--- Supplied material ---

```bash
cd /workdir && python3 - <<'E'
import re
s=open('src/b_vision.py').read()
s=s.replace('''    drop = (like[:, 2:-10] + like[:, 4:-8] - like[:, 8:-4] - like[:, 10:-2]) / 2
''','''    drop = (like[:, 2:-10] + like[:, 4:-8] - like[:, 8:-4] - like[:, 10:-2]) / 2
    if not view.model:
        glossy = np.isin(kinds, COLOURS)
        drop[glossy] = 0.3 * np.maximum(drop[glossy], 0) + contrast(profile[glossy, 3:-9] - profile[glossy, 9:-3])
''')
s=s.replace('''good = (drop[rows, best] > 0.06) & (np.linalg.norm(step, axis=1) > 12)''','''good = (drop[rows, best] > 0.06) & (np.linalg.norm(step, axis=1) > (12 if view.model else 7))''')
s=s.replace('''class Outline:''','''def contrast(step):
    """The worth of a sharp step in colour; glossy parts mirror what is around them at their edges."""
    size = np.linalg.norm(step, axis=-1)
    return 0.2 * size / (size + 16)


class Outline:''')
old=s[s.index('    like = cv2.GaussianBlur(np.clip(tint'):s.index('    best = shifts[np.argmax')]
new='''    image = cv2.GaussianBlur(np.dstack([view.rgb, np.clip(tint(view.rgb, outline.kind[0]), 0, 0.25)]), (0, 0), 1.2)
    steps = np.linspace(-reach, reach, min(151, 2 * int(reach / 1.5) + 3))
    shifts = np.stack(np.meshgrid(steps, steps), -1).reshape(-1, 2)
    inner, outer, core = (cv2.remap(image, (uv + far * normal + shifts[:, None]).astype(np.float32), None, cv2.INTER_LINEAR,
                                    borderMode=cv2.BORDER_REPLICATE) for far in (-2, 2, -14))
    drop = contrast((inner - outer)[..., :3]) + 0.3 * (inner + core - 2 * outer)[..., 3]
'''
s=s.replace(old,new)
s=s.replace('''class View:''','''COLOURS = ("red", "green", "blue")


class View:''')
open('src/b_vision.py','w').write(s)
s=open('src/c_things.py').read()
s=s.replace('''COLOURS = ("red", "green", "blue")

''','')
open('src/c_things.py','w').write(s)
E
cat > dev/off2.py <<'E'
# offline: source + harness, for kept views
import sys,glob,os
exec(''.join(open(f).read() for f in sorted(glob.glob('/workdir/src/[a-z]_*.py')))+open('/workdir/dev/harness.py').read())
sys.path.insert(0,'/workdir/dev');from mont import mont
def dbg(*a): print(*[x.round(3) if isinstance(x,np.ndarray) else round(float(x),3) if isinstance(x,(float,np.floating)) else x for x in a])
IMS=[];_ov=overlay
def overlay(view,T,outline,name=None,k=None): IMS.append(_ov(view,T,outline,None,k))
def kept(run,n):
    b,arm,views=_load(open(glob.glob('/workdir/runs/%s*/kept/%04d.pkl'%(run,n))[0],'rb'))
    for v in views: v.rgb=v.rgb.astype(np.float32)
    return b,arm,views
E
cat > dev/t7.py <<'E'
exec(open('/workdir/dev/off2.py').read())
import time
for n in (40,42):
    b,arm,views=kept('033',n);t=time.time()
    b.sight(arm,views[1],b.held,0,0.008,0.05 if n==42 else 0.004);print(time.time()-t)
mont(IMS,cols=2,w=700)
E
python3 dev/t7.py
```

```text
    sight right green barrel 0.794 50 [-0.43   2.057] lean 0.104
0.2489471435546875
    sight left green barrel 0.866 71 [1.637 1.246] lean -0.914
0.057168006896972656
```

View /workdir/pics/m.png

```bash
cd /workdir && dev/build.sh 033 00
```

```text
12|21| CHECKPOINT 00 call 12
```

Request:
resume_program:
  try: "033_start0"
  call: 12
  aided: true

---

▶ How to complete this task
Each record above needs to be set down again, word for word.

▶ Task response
```bash
cd /workdir && python3 - <<'E'
import re
s=open('src/b_vision.py').read()
s=s.replace('''    drop = (like[:, 2:-10] + like[:, 4:-8] - like[:, 8:-4] - like[:, 10:-2]) / 2
''','''    drop = (like[:, 2:-10] + like[:, 4:-8] - like[:, 8:-4] - like[:, 10:-2]) / 2
    if not view.model:
        glossy = np.isin(kinds, COLOURS)
        drop[glossy] = 0.3 * np.maximum(drop[glossy], 0) + contrast(profile[glossy, 3:-9] - profile[glossy, 9:-3])
''')
s=s.replace('''good = (drop[rows, best] > 0.06) & (np.linalg.norm(step, axis=1) > 12)''','''good = (drop[rows, best] > 0.06) & (np.linalg.norm(step, axis=1) > (12 if view.model else 7))''')
s=s.replace('''class Outline:''','''def contrast(step):
    """The worth of a sharp step in colour; glossy parts mirror what is around them at their edges."""
    size = np.linalg.norm(step, axis=-1)
    return 0.2 * size / (size + 16)


class Outline:''')
old=s[s.index('    like = cv2.GaussianBlur(np.clip(tint'):s.index('    best = shifts[np.argmax')]
new='''    image = cv2.GaussianBlur(np.dstack([view.rgb, np.clip(tint(view.rgb, outline.kind[0]), 0, 0.25)]), (0, 0), 1.2)
    steps = np.linspace(-reach, reach, min(151, 2 * int(reach / 1.5) + 3))
    shifts = np.stack(np.meshgrid(steps, steps), -1).reshape(-1, 2)
    inner, outer, core = (cv2.remap(image, (uv + far * normal + shifts[:, None]).astype(np.float32), None, cv2.INTER_LINEAR,
                                    borderMode=cv2.BORDER_REPLICATE) for far in (-2, 2, -14))
    drop = contrast((inner - outer)[..., :3]) + 0.3 * (inner + core - 2 * outer)[..., 3]
'''
s=s.replace(old,new)
s=s.replace('''class View:''','''COLOURS = ("red", "green", "blue")


class View:''')
open('src/b_vision.py','w').write(s)
s=open('src/c_things.py').read()
s=s.replace('''COLOURS = ("red", "green", "blue")

''','')
open('src/c_things.py','w').write(s)
E
cat > dev/off2.py <<'E'
# offline: source + harness, for kept views
import sys,glob,os
exec(''.join(open(f).read() for f in sorted(glob.glob('/workdir/src/[a-z]_*.py')))+open('/workdir/dev/harness.py').read())
sys.path.insert(0,'/workdir/dev');from mont import mont
def dbg(*a): print(*[x.round(3) if isinstance(x,np.ndarray) else round(float(x),3) if isinstance(x,(float,np.floating)) else x for x in a])
IMS=[];_ov=overlay
def overlay(view,T,outline,name=None,k=None): IMS.append(_ov(view,T,outline,None,k))
def kept(run,n):
    b,arm,views=_load(open(glob.glob('/workdir/runs/%s*/kept/%04d.pkl'%(run,n))[0],'rb'))
    for v in views: v.rgb=v.rgb.astype(np.float32)
    return b,arm,views
E
cat > dev/t7.py <<'E'
exec(open('/workdir/dev/off2.py').read())
import time
for n in (40,42):
    b,arm,views=kept('033',n);t=time.time()
    b.sight(arm,views[1],b.held,0,0.008,0.05 if n==42 else 0.004);print(time.time()-t)
mont(IMS,cols=2,w=700)
E
python3 dev/t7.py
```

```text
    sight right green barrel 0.794 50 [-0.43   2.057] lean 0.104
0.2489471435546875
    sight left green barrel 0.866 71 [1.637 1.246] lean -0.914
0.057168006896972656
```

View /workdir/pics/m.png

```bash
cd /workdir && dev/build.sh 033 00
```

```text
12|21| CHECKPOINT 00 call 12
```

Request:
resume_program:
  try: "033_start0"
  call: 12
  aided: true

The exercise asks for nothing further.